Dit stelt ons in de gelegenheid te bewijzen dat wij Jehovah werkelijk liefhebben en zijn wegen voor eeuwig willen bewandelen. Hieruit blijkt ook dat wij jegens God loyaal zijn en vertrouwen stellen in zijn manier van handelen. Bovendien helpt dit ons waakzaam en geestelijk wakker te blijven (Mattheüs 24:42-44). — 15/11, blz. 18.
□ Wat betekent het om geloof „in de naam van de Zoon van God” te stellen? (1 Johannes 5:13)

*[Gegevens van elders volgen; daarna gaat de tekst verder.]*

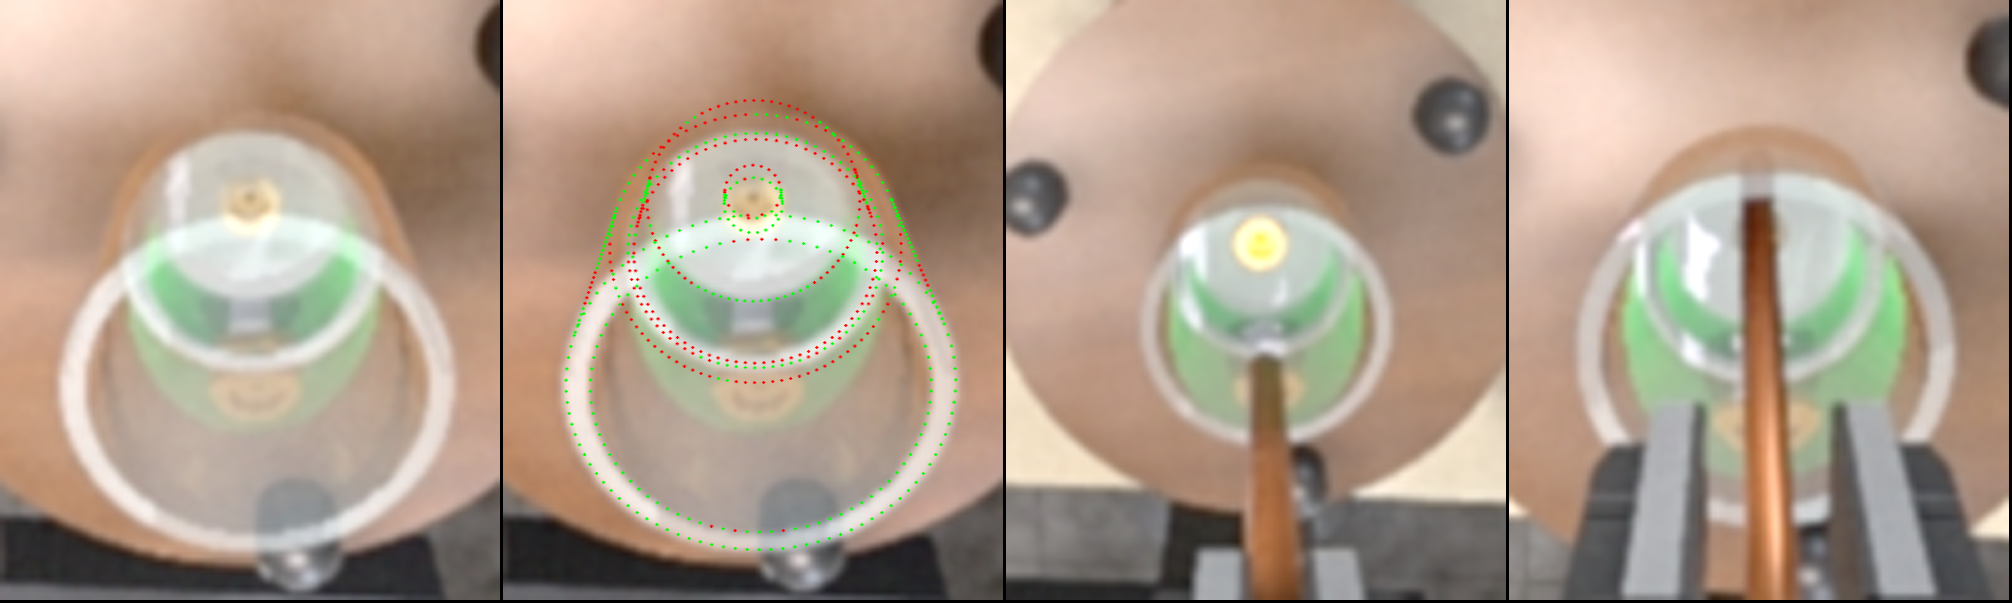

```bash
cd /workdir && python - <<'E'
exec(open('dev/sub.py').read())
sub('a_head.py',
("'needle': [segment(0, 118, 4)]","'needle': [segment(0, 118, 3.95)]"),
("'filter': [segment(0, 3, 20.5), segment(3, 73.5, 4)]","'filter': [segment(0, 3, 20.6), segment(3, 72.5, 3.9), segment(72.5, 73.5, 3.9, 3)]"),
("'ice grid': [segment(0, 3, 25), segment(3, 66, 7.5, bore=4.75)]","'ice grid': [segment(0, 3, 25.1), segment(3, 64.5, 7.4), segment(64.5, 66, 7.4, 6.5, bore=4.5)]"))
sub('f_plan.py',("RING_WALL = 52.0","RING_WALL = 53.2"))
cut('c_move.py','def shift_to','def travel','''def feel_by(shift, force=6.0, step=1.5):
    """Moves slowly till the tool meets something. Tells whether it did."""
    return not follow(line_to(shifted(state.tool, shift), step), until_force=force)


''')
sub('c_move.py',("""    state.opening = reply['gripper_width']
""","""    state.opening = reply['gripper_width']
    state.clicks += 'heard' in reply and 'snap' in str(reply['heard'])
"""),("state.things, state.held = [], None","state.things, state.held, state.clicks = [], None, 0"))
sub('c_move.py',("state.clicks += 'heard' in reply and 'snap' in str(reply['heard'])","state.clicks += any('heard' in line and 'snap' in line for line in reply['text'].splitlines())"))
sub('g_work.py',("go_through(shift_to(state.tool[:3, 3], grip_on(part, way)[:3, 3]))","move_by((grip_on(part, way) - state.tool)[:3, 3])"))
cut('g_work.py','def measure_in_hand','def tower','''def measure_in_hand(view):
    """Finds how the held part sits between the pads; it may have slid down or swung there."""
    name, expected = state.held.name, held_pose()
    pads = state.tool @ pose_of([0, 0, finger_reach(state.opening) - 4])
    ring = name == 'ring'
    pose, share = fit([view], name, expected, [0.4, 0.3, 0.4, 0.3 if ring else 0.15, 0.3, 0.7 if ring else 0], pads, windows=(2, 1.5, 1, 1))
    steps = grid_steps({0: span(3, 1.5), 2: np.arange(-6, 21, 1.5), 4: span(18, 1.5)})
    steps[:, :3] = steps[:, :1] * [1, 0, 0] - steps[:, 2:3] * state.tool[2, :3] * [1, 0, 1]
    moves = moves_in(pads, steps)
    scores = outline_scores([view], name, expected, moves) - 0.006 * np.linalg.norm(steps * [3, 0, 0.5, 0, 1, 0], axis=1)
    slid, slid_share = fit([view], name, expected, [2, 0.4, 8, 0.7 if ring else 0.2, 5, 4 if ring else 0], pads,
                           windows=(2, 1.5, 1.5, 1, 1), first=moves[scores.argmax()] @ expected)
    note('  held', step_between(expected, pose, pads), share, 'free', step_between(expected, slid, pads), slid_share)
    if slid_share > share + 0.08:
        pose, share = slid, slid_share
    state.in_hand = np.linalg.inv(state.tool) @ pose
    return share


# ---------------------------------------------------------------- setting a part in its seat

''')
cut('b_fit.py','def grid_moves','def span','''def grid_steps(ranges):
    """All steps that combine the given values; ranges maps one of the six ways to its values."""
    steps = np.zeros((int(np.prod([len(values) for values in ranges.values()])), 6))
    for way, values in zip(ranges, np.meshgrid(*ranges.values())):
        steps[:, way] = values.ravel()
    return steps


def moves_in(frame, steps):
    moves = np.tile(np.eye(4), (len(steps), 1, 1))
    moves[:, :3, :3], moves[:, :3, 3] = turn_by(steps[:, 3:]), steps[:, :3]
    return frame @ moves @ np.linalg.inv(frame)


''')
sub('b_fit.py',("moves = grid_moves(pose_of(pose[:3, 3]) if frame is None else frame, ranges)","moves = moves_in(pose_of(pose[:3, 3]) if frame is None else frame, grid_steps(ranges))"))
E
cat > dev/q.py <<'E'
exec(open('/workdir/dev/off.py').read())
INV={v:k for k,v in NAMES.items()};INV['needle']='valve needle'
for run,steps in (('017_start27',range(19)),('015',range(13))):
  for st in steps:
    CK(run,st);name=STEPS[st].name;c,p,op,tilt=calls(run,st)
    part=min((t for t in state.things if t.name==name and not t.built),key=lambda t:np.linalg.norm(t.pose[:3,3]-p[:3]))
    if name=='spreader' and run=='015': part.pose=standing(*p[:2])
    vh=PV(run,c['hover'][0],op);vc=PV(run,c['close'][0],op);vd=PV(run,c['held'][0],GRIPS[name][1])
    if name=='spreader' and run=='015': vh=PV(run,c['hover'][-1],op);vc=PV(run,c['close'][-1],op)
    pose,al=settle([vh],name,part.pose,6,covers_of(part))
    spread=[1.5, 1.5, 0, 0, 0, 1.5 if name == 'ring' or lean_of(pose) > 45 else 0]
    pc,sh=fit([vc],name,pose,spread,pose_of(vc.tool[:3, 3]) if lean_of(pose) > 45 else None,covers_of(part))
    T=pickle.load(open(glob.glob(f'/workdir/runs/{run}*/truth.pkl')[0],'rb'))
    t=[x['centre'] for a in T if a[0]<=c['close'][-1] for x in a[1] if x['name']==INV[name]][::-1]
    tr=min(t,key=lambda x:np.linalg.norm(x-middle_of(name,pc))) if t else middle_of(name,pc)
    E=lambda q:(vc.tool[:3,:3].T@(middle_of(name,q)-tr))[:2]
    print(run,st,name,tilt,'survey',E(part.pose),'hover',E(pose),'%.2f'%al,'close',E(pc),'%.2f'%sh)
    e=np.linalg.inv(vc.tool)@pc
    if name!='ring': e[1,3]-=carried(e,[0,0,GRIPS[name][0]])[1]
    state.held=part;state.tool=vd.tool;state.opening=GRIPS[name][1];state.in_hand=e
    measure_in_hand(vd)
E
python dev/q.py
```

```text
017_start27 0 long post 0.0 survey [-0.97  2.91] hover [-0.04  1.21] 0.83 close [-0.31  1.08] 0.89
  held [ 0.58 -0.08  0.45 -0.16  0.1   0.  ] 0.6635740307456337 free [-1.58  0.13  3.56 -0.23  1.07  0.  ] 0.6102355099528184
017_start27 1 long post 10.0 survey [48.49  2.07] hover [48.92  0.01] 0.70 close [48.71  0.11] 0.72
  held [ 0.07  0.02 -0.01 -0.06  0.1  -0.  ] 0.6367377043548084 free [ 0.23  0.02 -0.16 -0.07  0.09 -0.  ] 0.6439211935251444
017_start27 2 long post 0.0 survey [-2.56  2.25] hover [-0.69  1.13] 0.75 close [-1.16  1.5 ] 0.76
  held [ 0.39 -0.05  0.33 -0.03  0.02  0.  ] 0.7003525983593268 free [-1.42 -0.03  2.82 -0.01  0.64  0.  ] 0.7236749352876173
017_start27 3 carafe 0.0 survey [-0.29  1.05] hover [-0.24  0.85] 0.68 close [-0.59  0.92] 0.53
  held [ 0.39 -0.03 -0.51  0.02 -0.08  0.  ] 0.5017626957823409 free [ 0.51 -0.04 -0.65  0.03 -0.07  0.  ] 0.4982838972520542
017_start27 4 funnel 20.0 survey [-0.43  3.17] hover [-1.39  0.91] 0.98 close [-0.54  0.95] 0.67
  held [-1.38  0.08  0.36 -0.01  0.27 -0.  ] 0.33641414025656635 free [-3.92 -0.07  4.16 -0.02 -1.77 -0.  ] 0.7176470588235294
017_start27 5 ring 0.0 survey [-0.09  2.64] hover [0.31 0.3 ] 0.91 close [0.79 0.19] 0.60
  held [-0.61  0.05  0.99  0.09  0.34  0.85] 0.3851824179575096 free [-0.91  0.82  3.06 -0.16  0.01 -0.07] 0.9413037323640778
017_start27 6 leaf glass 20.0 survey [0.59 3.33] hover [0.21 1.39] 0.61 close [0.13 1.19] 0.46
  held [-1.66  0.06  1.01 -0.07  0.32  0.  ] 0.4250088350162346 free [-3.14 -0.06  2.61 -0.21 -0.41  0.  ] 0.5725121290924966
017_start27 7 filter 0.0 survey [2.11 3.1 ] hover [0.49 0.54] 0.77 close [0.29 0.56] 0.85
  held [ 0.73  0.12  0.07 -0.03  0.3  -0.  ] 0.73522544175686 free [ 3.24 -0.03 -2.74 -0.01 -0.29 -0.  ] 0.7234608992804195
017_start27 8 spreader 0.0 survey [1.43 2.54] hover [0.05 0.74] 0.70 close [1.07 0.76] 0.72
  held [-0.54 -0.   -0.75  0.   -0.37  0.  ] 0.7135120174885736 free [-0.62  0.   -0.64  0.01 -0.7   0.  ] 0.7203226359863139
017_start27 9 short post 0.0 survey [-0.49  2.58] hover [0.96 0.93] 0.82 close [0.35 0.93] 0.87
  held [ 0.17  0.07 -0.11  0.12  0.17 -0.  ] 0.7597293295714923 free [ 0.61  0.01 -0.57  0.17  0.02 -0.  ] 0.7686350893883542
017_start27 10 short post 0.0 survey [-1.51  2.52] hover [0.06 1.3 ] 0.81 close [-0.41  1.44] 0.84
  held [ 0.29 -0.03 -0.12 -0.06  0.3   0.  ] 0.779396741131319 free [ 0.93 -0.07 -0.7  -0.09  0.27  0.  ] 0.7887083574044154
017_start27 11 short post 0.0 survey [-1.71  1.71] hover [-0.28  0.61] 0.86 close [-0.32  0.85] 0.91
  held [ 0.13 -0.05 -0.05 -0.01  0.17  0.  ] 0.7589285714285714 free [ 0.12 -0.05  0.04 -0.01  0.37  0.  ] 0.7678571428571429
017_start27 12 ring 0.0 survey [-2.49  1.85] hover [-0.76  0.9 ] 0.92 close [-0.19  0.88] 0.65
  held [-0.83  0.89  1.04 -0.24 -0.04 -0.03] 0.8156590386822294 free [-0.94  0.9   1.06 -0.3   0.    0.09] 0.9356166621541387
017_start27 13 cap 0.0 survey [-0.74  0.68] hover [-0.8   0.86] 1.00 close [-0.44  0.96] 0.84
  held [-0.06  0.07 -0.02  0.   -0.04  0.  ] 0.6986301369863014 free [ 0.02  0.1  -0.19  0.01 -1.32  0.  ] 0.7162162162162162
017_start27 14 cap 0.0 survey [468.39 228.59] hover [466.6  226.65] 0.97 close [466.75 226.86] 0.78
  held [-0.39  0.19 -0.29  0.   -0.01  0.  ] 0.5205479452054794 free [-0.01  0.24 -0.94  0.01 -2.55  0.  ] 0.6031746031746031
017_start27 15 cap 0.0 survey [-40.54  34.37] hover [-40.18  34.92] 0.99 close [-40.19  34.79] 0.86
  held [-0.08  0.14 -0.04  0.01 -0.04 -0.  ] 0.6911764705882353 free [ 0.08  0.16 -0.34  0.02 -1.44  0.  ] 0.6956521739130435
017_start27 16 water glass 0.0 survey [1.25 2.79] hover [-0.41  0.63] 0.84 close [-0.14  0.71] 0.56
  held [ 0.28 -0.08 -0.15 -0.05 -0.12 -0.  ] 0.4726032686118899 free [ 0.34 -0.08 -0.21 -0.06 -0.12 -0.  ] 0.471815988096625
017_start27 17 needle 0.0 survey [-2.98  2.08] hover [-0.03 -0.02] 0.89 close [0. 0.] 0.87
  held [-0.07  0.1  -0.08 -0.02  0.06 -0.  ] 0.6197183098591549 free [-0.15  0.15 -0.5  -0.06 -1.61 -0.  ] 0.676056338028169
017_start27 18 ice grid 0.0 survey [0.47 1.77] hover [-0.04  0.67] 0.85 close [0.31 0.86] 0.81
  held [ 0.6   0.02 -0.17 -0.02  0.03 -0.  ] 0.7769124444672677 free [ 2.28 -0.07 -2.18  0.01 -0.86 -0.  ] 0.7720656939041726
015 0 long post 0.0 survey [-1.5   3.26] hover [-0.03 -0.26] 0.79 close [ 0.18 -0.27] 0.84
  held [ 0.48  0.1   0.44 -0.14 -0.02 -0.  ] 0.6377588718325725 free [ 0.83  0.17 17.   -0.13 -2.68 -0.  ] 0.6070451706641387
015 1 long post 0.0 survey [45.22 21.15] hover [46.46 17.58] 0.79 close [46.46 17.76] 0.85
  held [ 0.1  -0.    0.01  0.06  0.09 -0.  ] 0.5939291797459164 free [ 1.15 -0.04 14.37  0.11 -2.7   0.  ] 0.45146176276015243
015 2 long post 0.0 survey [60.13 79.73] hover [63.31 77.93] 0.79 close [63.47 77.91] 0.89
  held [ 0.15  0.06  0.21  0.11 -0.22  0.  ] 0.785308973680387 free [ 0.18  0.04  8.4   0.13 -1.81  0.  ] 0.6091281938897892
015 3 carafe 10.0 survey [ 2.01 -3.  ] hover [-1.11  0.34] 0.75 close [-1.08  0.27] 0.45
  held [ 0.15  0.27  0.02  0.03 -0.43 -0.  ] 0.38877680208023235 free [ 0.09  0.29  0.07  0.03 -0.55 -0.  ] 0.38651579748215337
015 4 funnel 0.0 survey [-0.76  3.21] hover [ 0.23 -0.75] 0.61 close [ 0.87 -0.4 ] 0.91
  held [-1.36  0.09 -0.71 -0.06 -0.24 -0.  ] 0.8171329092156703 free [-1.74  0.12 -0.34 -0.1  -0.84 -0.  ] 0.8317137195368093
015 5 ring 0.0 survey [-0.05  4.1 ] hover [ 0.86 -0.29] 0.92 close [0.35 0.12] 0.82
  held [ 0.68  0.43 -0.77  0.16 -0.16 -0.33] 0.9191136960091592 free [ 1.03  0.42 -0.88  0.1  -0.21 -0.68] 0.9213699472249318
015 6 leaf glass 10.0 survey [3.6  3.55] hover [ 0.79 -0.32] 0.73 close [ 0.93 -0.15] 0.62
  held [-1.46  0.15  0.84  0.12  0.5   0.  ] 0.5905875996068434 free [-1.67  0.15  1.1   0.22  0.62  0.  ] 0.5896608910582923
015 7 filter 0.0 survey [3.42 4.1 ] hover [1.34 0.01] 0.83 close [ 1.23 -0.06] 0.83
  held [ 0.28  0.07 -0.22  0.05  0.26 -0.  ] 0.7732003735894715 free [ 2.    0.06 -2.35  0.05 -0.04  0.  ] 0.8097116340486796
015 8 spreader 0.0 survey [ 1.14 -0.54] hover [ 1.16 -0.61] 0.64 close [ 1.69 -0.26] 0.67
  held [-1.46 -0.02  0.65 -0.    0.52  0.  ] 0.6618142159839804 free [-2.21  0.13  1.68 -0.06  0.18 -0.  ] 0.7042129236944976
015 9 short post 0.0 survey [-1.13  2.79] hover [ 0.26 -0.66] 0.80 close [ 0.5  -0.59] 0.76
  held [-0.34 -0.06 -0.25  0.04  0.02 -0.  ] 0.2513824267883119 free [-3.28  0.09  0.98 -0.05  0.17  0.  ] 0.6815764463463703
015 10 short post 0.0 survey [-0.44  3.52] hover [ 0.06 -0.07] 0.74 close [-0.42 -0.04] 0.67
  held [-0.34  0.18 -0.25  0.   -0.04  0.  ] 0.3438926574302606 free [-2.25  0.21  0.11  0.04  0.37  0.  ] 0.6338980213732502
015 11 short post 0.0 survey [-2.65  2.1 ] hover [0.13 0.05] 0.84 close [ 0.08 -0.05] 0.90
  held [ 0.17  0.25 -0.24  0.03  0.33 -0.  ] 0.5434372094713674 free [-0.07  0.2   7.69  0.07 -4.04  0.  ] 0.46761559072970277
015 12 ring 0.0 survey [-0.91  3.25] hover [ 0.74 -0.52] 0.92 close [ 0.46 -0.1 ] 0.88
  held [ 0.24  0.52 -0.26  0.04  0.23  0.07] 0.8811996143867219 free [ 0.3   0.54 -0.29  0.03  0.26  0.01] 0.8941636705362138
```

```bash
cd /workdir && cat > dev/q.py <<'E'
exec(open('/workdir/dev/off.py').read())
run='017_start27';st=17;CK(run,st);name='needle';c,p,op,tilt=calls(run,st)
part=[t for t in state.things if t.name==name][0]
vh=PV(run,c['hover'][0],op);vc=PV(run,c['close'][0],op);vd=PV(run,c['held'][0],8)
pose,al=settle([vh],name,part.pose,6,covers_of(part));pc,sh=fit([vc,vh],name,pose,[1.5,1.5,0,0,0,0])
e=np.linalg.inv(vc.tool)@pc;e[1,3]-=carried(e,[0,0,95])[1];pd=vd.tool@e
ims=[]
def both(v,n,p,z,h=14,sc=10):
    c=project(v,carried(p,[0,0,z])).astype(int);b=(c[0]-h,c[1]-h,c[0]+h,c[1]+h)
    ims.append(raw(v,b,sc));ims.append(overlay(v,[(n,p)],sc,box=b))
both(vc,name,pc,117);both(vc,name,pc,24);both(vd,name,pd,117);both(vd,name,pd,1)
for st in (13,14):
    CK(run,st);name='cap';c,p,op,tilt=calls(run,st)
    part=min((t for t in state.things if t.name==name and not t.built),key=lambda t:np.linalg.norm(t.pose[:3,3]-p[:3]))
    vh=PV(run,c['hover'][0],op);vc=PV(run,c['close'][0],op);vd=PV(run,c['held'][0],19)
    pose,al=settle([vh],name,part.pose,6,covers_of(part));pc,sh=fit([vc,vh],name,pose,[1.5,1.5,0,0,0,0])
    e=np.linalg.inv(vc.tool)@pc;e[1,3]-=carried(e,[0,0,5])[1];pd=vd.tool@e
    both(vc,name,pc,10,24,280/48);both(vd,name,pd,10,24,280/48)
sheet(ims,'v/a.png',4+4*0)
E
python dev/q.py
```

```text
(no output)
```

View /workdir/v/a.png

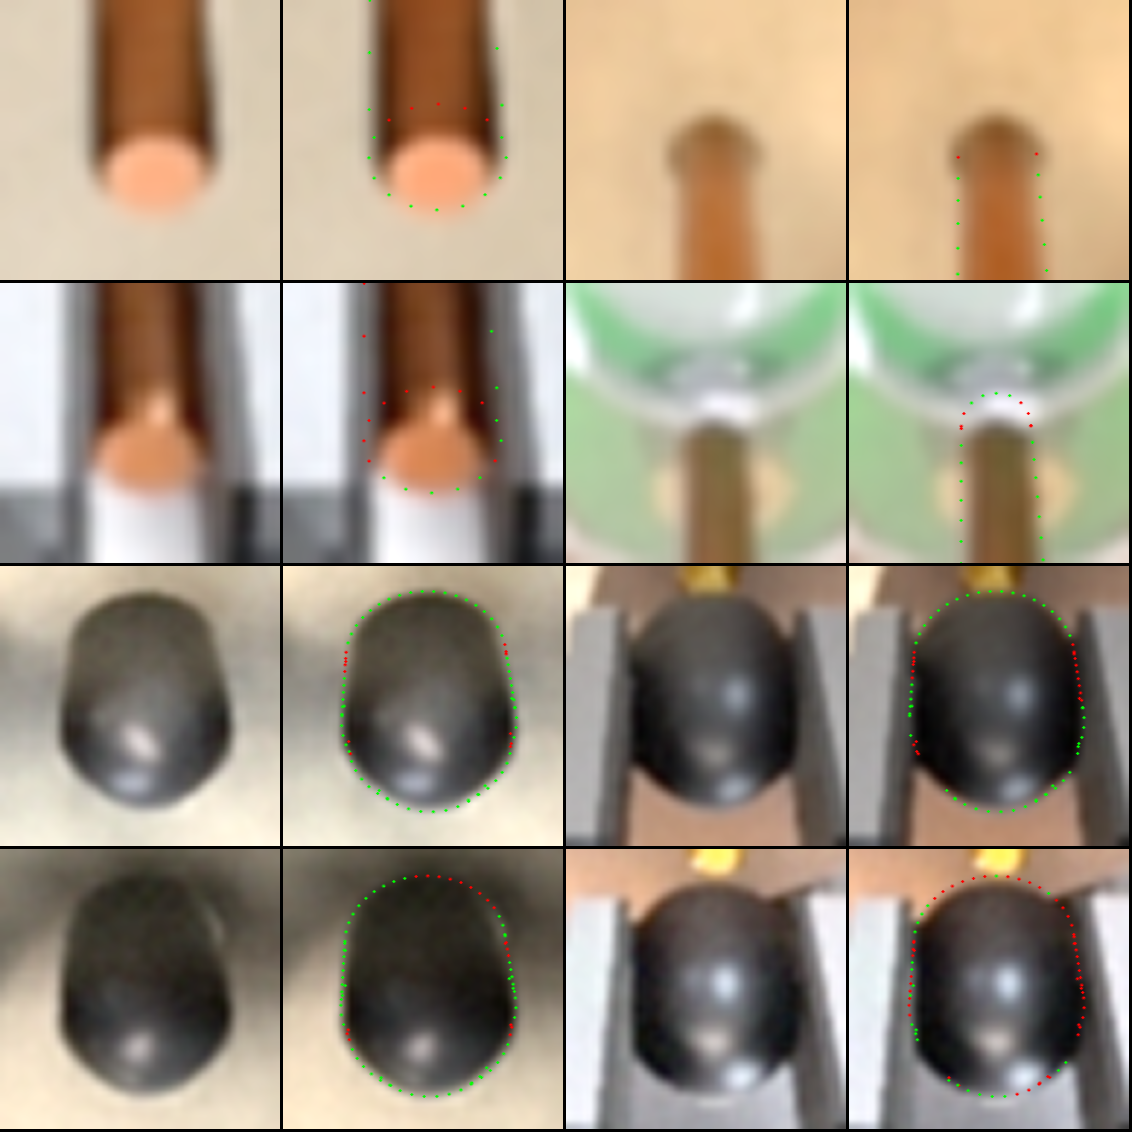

Dit betekent al Christus’ geboden te onderhouden, met inbegrip van zijn gebod ’elkaar lief te hebben’ (Johannes 15:14, 17). Liefde streeft ernaar het goede jegens anderen te doen. Ze bant elk raciaal, religieus en sociaal vooroordeel uit. — 1/12, blz. 7.
□ Waarom zijn Jehovah’s Getuigen „voorwerpen van haat”? (Mattheüs 10:22)
Jehovah’s Getuigen zijn om dezelfde redenen onterecht gehaat als waarom de vroege christenen werden vervolgd. In de eerste plaats handelen Jehovah’s Getuigen overeenkomstig hun godsdienstige opvattingen op manieren die hen in de ogen van sommigen impopulair maken. In de tweede plaats zijn zij het doelwit geweest van valse beschuldigingen: schaamteloze leugens en een verdraaide voorstelling van hun geloofsovertuigingen. — 1/12, blz. 14.